House bill would grant rights to plants and trees
A really bad bill that gives rights to plants and trees
Rep. Kaohly Her (DFL-St. Paul) introduced a bill that gives constitutional rights to plants and animals. You read that right. HF 1332 provides “financial and technical assistance to establish rights of personhood for ecosystems that sustain life, including the right to live and thrive.” The bill also seeks to “facilitate enhancement of the legal rights of nature and the ecosystems that sustain life.”
Twenty of Her’s DFL colleagues co-authored the bill and the House Workforce and Business Development Finance and Policy Committee even gave it a hearing last week. Which gave us this surreal exchange between Rep. Tony Jurgens (R-Hastings) and Rep. Her:
“If this were to become law, to me, I read that as saying a tree would have more legal rights than that of an unborn baby. And I find that very problematic to put that into statute.”Rep. Tony Jurgens
“I want to remind us that we, as a country, have deceided that companies are people. I don’t see how this is any different than saying that the most precious resources, our water, our soil, should also have the right to live and sustain so that we can live and sustain. Corporations provide jobs, but if corporations didn’t exist, I mean, we would have negative consequences to that, but our lives wouldn’t depend on it. If we don’t have water and air and soil that is clean, we don’t exist.”Rep. Koahly Her
We assume Rep. Her’s “companies are people” remark refers to recent Supreme Court decisions extending free speech protections to corporations such as the Citizens United case. It’s absurd to go from the Supreme Court allowing corporations campaign finance free speech rights to “we as a country decided companies are people.” Yet here we have a DFL member of the Minnesota Legislature actually arguing in committee that since companies are people, plants, soil and water can be people too. Because plants are more important than companies.
Crazy? Or crazy like a fox? Pretty soon House Democrats will be registering plants and trees to vote in the next election.
A good bill that brings accountability to non-profits
With state government increasingly reliant on nonprofits for delivering basic services, Republicans in the legislature have introduced a timely bill to impose some much-needed accountability. SF 4359 was introduced last week by state Sen. Michelle Benson (R-Ham Lake), who is also a candidate for governor this year.
The bill would require a nonprofit to exist for two years before participating in state programs involving public safety, childcare, or food distribution. It would cap salaries of nonprofit leaders and would impose third-party auditing requirements. Nonprofits with board members who are state employees or elected officials would not be allowed to access state contracts. The bill would also require criminal background checks of participating nonprofit employees.
The House companion bill (HF 4682) was introduced by state Rep. Tony Albright (R-Prior Lake). Whether it’s the effectiveness of “violence disrupters” in reducing metro crime or FBI allegations of free-food fraud committed on an industrial scale, questions have been raised about using nonprofits for government work
The bill was filed too late in this year’s session to be passed as a stand-alone measure, but look for it to be included, in some form, in the final work product negotiated next month.

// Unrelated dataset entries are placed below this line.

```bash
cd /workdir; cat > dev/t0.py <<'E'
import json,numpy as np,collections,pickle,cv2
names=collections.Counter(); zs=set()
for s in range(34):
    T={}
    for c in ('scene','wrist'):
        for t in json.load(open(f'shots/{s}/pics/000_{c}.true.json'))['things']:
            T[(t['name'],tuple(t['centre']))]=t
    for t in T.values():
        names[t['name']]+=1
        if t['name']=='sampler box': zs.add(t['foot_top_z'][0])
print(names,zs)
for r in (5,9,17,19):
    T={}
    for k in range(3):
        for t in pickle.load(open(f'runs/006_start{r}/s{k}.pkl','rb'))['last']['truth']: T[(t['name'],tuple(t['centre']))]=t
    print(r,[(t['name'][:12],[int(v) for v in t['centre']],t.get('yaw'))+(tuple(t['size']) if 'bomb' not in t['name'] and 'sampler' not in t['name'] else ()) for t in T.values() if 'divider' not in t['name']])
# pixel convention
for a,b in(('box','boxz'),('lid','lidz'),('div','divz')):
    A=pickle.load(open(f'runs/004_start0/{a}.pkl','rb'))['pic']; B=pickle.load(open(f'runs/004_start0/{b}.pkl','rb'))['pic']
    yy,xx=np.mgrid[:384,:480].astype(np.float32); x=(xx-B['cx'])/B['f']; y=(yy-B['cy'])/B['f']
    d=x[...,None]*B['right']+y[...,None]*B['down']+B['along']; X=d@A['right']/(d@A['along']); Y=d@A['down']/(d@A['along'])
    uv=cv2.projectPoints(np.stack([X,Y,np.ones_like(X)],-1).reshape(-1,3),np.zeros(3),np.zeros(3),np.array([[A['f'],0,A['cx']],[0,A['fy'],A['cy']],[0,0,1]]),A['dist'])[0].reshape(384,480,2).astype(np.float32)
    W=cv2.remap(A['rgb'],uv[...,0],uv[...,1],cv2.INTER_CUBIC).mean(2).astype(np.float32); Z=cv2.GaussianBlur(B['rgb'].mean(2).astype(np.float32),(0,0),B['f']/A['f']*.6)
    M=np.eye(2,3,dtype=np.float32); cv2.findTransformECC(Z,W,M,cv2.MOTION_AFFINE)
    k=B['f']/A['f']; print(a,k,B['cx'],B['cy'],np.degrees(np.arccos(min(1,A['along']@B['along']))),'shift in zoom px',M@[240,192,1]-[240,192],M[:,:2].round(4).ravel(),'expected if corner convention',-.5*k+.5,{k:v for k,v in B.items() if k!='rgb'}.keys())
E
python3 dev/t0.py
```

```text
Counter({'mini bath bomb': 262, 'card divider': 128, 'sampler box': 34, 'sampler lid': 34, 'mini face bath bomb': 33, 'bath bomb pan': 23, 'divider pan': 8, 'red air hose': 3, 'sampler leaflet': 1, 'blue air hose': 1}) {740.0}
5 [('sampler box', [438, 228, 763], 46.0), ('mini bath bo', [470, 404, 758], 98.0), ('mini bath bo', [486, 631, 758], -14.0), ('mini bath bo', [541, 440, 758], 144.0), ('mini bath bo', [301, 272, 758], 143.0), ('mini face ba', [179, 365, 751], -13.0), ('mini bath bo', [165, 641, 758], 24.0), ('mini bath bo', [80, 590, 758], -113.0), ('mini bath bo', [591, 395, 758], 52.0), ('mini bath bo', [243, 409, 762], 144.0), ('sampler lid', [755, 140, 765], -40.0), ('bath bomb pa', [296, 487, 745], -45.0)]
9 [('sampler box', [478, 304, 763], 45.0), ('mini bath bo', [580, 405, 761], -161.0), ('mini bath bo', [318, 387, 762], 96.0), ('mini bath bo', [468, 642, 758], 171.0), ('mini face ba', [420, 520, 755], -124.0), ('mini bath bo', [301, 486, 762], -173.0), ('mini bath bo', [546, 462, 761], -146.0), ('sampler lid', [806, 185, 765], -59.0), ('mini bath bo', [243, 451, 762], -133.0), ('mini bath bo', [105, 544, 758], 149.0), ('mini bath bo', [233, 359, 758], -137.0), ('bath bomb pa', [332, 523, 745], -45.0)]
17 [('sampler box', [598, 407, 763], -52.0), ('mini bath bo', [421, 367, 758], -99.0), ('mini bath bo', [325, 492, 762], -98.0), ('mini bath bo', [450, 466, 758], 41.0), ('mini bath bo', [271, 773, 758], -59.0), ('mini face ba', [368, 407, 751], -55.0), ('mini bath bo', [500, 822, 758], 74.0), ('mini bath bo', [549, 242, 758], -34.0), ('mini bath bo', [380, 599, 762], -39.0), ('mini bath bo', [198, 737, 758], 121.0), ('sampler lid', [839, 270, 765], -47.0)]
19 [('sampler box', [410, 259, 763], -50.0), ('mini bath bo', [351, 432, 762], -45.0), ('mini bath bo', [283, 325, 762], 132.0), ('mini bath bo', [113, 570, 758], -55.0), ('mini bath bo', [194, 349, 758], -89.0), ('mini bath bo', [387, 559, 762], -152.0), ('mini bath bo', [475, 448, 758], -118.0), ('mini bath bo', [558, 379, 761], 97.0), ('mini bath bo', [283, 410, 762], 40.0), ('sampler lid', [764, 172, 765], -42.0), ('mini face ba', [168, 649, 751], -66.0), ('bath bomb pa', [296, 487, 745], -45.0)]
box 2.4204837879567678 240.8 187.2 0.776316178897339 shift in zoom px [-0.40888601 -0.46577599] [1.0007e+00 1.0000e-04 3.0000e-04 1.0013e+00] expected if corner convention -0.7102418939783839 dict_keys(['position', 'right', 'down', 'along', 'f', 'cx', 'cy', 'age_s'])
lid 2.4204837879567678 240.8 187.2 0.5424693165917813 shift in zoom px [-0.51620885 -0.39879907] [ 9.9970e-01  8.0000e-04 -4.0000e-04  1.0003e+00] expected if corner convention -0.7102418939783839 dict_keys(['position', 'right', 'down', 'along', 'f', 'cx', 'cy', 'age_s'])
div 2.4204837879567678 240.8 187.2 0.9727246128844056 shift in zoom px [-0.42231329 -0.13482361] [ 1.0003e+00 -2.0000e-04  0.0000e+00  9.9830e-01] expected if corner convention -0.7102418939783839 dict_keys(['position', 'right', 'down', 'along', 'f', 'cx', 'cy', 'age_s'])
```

Senate committee passes strong crime bill
Senate Republicans held a long hearing on their public safety package this week. There are many provisions in the bill including two proposals from American Experiment’s 2022 legislative agenda.
- SF 3224 is a bill sponsored by Sen. Scott Newman (R-Hutchinson) that creates a strong Three Strikes law for violent offenders. It changes a “may” to a “must” for judges to apply the maximum sentence if a violent criminal already has two similar offenses.
- SF 2673 is a bill sponsored by Sen. Warren Limmer (R-Maple Grove) that removes the ability of prosecutors and judges to waive mandatory minimum sentences for those who commit violent crimes with firearms. This bill is a real attempt to close the revolving door of justice in Minnesota.
These two bills would actually make people in Minnesota safer as soon as they become law, in stark contrast to Democratic proposals to send more money to non-profit “violence preventers.”